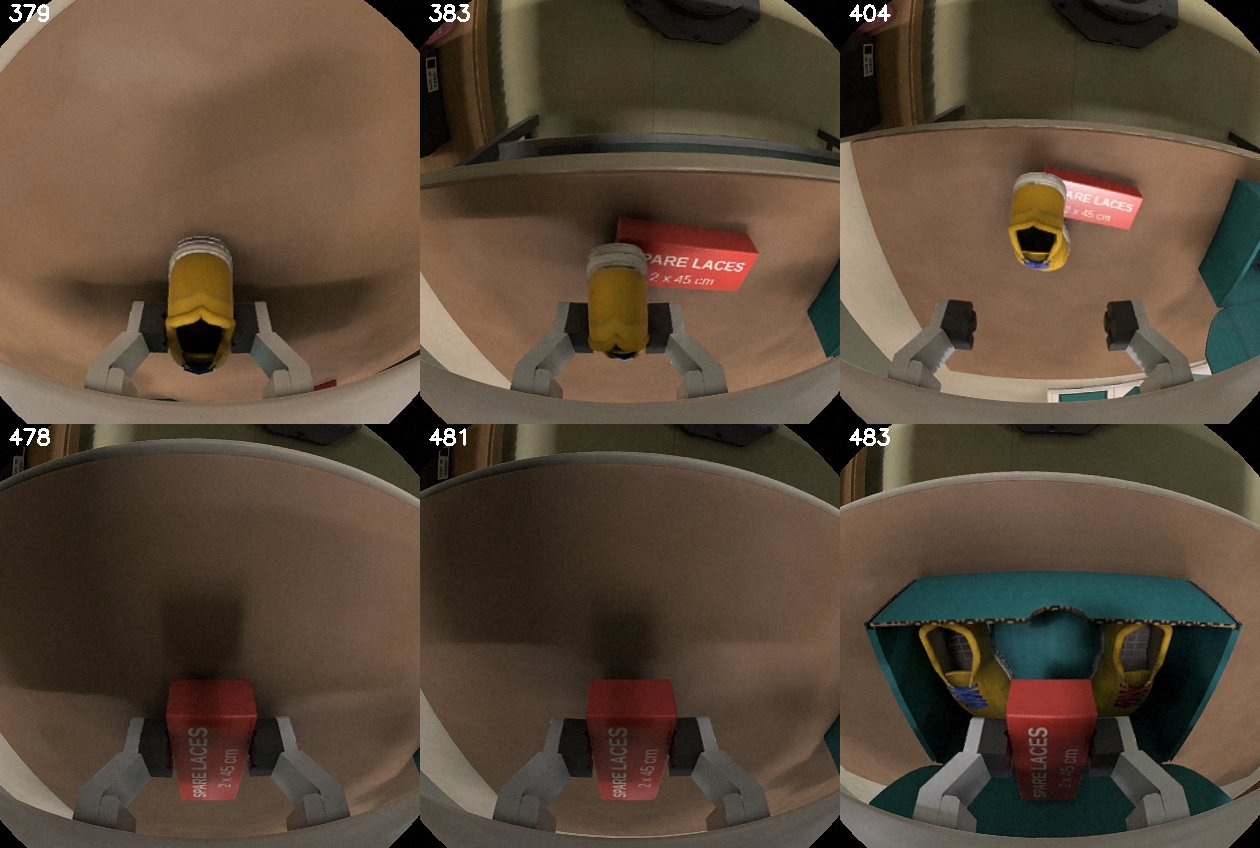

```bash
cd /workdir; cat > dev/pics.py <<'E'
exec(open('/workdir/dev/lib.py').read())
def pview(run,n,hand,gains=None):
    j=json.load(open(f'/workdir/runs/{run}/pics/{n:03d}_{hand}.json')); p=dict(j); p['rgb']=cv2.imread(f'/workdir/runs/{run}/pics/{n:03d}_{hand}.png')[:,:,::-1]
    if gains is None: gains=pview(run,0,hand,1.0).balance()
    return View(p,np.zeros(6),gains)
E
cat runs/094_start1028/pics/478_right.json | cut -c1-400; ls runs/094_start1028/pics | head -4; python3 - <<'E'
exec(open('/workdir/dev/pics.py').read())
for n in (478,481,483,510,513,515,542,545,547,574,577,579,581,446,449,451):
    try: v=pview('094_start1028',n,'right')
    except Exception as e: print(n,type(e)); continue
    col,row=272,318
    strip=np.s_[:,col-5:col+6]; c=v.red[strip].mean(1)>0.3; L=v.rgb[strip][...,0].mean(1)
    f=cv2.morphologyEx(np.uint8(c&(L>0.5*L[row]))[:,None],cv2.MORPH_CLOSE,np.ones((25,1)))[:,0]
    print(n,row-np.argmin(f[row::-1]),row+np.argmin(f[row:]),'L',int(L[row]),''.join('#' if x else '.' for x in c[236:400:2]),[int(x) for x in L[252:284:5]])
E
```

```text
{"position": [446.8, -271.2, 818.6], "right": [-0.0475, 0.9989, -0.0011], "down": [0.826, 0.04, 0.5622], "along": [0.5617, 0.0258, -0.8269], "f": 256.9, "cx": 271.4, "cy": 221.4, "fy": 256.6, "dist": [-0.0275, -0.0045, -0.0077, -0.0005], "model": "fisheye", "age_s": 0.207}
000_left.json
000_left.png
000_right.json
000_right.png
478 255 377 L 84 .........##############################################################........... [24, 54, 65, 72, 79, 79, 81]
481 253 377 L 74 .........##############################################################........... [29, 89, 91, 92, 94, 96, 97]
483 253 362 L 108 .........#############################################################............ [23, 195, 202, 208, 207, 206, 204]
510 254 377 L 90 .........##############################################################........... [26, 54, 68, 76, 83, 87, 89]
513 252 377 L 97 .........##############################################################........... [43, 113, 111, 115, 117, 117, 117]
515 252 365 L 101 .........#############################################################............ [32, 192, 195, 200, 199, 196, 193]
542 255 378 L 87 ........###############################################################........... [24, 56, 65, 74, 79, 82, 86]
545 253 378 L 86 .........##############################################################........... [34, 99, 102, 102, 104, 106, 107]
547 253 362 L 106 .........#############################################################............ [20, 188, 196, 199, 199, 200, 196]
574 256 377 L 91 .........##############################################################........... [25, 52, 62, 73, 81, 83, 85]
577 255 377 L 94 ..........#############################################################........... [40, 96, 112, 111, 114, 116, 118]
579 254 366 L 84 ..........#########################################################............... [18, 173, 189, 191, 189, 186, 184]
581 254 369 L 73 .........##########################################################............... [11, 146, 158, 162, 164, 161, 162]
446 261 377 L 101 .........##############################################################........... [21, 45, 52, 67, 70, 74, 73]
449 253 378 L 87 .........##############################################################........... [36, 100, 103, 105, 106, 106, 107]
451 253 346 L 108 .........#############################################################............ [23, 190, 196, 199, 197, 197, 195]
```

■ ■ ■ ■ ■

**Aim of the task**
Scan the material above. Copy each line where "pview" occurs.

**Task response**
def pview(run,n,hand,gains=None):
    if gains is None: gains=pview(run,0,hand,1.0).balance()
    try: v=pview('094_start1028',n,'right')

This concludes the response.